I minored in Spanish, majored in political science.
But I couldn't understand why they wanted to be so divisive.
Why? Again, I think that, in my opinion, if you are constantly saying, I'm different, I'm different, I'm different, how are you going to be treated the same?
Right? Well, I think in both our cases, you know, this idea that by becoming American, and we both...
Very consciously sought to do that.
But we don't see this as a rejection in any way of our ancestry, of our background.
As you know, we were going together to India before COVID on a regular basis.
You, I think, to be honest, would probably move to Venezuela if the place were restored.
I mean, you loved it so much.
I love Venezuela.
I really do. And it breaks my heart that it's the way it is.
But yes, exactly.
So I don't reject it.
I don't reject it. I'm in America and I love American culture.
I love the way this country was founded.
All of those things. Why am I going to trash?
The very country that gave me the opportunity to be who I am today.
Now, together we have, we know some Venezuelans, friends of yours, over the years.
And now, the observation you made, which I think is true, these are lovely people.
They're fighting for freedom in Venezuela.
But they are truly Venezuelans in America.
Which is to say that they don't...
They don't belong to America.
And they don't see themselves as belonging to America.
They're in America, but not of America.
And that's not true of you.
You are of America. You're an American.
You're interested in Venezuela, your native country.
But I think there's a chasm between you and them.
To them, it's all about Venezuela.
And I think for you, it's as much we in America need to learn the lesson of Venezuela so we don't...
That is primarily why I started really talking about Venezuela and about what happened in Venezuela because I saw what happened there through the eyes of my family, through the eyes of my friends, and I knew that it should be a wake-up call for us.
But unfortunately, a lot of my Venezuelan friends really only see what's happening in Venezuela.
And they want help.
They want us to do something about it.
But I always tell them, listen, it's like being on an airplane, being the mother, right, of a child.
And the oxygen mask comes down.
And what do they say?
The mother needs to put the oxygen mask on herself first, right?
So... So we need to put the oxygen mask on America so that we can help Venezuela.
Because otherwise...
It's not going to happen? It's not going to happen.
So guys, we're going to do our audio question today.
And the question, as it turns out, is not for me.
Listen.

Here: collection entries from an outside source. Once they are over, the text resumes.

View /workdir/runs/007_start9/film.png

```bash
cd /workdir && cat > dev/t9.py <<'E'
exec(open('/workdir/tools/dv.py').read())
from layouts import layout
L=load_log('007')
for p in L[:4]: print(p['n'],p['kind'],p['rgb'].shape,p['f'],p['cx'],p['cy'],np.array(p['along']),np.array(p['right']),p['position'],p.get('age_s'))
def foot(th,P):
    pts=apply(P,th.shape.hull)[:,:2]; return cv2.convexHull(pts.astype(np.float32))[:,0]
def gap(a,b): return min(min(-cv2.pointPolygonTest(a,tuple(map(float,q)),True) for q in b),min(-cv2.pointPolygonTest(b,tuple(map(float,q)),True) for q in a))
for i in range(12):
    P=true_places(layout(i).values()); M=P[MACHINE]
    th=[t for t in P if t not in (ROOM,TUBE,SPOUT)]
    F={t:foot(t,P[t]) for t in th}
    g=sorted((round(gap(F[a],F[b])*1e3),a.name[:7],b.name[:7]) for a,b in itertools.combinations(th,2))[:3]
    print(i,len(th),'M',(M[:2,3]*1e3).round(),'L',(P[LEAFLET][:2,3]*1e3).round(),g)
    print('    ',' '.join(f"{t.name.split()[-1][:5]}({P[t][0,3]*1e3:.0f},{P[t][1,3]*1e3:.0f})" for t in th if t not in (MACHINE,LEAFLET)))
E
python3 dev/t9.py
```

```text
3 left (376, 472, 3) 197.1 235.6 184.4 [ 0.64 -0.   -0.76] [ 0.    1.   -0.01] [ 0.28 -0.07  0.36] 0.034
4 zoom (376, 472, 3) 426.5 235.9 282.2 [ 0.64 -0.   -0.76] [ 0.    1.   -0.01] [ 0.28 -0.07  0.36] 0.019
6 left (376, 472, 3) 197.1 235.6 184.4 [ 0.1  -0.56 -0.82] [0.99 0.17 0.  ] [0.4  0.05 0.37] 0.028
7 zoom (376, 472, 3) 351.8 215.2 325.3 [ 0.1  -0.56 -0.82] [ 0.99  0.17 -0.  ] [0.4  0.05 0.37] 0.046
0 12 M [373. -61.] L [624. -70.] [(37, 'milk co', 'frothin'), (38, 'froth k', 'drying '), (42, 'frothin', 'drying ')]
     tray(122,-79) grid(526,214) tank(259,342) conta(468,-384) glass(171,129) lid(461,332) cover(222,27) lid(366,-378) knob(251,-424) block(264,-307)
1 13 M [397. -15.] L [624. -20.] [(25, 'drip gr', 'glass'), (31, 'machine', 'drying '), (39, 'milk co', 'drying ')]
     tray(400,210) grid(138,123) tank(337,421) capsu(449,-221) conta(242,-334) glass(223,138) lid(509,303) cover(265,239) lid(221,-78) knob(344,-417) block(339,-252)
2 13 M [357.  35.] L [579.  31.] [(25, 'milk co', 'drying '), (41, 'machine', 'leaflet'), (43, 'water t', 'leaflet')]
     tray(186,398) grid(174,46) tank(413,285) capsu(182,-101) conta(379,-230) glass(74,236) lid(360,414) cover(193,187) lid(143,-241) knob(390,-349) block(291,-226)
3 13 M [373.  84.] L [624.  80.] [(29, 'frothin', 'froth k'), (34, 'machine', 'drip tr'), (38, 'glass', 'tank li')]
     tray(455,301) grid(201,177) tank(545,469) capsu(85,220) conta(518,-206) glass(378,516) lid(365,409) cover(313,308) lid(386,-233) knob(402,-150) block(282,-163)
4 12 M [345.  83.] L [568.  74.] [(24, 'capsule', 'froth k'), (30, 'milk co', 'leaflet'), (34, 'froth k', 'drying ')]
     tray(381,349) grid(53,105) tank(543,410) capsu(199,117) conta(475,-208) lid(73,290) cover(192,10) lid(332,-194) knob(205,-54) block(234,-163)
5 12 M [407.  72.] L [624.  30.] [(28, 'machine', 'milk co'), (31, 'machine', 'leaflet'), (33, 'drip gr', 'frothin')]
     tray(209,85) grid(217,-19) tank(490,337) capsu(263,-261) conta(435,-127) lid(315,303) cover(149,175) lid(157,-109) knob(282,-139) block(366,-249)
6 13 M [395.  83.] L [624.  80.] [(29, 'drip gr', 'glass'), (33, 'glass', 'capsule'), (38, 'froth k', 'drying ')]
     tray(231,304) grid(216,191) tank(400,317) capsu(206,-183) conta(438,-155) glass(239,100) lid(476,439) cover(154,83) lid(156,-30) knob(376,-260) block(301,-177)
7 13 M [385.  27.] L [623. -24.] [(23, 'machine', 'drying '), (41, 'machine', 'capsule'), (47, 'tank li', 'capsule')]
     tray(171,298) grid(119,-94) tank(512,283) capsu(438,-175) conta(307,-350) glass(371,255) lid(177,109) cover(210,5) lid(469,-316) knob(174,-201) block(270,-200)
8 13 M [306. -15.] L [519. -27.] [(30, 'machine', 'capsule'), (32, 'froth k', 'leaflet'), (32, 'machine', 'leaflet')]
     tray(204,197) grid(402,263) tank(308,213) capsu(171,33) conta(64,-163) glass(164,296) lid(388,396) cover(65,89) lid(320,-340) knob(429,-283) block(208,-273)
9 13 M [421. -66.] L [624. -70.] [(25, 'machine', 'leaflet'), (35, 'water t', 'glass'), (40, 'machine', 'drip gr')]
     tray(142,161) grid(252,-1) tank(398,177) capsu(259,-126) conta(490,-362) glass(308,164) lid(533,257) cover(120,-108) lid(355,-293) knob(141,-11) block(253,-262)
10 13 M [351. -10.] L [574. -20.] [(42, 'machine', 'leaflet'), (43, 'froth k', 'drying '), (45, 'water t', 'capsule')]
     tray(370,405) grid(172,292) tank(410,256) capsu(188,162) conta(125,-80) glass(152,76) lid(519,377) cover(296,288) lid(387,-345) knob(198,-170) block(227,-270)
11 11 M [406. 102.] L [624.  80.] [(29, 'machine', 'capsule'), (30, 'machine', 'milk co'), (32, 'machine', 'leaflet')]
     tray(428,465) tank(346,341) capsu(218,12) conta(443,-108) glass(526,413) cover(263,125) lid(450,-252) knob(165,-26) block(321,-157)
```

Hi, I have a tough question for Debbie.
Based on my experience as an exchange pilot in Venezuela with their navy, I've certainly sympathized with them on the corruption and problems with their government and understand why Chavez was so appealing.
But what can the Venezuelan people do, even if they oust Maduro and the present socialism, To keep that from happening again.
Thank you Well, that is a really tough question because the answer is not probably what most people want to hear.
But unfortunately, they have gotten to the point where it's very difficult to overthrow a government that controls everything.
It controls the media.
It controls elections.
It has the Supreme Court on its side.
So it has all of the laws on the side of the regime.
So unfortunately...
What happened in Venezuela, it happens to a country that loses control of all of those things, especially the elections in Venezuela in 2004.
That is when they started losing elections by fraud, and they were never able to recover from that.
They demonized people for talking about it.
In fact, they even incarcerated people for talking about it.
And in 2013, when the people had just about had enough, they jailed them for inciting an insurrection.
So it's a very sad scenario, and it can happen anywhere, any democratic country, any republic really, that loses control of those things.
People need to be more alert, more awake, and And make sure that you don't let it get to that point because I call it the point of no return.